コロナのため年筮の回はZoom開催が続いていたのですが、今年は久々に新宿でリアル開催できました。

 

ずっと年筮の回を開催してくれる杏子さんがまさかの事態で欠席となりましたが、玉紀さんが替わりに来てくださって、進行することができました。
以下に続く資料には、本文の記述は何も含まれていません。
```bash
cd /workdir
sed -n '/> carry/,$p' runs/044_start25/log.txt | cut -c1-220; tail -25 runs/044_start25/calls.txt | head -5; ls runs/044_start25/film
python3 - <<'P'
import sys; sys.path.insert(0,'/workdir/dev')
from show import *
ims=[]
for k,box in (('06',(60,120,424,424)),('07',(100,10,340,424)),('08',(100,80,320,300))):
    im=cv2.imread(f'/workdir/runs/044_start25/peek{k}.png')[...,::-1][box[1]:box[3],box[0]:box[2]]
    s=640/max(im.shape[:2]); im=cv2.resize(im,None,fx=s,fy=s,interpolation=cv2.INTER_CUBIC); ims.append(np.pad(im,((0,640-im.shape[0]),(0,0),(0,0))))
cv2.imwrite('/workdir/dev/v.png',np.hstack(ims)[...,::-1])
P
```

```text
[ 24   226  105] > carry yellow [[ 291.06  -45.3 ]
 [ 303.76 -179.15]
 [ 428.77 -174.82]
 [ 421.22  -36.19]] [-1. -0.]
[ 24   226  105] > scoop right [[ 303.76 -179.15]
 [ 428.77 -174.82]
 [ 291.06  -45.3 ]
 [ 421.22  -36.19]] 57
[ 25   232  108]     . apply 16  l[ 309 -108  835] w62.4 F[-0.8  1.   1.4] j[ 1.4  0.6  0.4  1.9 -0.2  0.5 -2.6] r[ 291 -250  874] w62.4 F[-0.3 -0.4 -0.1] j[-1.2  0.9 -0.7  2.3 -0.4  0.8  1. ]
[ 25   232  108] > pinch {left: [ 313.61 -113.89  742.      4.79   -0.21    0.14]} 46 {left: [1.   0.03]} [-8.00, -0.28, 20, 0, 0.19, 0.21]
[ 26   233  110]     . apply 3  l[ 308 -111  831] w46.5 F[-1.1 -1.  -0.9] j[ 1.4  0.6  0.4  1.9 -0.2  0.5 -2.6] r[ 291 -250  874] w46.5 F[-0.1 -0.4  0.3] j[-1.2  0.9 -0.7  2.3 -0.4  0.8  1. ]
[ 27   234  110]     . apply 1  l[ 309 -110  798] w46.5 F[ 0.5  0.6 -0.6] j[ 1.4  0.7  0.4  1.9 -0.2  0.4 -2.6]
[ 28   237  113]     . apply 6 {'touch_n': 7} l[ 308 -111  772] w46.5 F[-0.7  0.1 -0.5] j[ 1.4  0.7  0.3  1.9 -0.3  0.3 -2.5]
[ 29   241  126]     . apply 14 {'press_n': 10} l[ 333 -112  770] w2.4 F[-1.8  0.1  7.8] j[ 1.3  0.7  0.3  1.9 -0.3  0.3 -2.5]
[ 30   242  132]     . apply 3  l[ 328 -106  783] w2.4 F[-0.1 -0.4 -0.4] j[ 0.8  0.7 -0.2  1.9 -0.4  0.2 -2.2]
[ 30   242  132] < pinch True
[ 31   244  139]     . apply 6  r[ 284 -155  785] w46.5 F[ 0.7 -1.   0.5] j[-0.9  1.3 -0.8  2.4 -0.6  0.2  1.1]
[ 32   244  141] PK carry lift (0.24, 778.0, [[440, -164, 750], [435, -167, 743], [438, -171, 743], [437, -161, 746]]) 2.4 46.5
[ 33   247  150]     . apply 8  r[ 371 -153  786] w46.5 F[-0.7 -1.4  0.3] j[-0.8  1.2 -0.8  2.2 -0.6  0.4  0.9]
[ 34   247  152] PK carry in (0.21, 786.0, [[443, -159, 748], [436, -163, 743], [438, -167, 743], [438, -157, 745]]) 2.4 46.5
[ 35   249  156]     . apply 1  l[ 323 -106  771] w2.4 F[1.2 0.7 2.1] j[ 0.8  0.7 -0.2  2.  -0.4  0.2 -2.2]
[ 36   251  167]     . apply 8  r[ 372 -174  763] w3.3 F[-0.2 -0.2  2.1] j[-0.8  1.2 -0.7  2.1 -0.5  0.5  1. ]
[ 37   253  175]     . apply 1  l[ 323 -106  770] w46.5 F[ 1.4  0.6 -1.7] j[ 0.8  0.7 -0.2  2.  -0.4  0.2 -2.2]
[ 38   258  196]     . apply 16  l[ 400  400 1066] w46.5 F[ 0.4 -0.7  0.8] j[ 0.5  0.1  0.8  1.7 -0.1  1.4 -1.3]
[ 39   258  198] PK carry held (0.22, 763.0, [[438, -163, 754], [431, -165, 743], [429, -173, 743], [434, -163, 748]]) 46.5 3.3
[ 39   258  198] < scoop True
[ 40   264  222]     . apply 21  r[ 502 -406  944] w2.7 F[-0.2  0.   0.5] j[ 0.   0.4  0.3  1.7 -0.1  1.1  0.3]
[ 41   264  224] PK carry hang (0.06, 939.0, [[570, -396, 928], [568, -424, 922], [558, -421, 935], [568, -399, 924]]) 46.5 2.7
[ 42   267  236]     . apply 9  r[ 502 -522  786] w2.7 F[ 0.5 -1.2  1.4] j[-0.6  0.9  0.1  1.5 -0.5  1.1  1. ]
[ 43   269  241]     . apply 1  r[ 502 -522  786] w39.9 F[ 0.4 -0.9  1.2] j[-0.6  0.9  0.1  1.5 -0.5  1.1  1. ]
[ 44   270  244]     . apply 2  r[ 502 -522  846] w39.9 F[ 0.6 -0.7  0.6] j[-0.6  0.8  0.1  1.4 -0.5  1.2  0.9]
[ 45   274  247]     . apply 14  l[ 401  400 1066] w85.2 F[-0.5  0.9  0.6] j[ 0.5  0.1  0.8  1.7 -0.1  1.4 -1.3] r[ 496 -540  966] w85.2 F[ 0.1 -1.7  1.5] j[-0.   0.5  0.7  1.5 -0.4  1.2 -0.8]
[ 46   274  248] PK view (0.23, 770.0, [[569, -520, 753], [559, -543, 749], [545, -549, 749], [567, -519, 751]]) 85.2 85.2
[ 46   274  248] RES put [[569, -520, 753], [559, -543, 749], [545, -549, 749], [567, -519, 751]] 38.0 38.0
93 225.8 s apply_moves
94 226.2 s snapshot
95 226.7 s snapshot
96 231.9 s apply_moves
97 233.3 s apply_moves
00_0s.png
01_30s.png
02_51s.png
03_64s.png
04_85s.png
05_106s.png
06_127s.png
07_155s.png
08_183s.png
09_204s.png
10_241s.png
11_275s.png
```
朝から雨であいにくの天気のようですが、易の世界では雨は吉兆。天(陽)と地(陰)の和合です。お昼過ぎには雨が上がり、青空が広がりました。

夜はZoomで杏子さんにお世話になりました。昼も夜も参加者の皆さんそれぞれにぴったりの卦が出たと思います。

 

冬至の年筮の記録。延々とさかのぼるときりがないのでとりあえず3年分。私にとってはお正月や立春よりも年の切替わりを実感するタイミングです。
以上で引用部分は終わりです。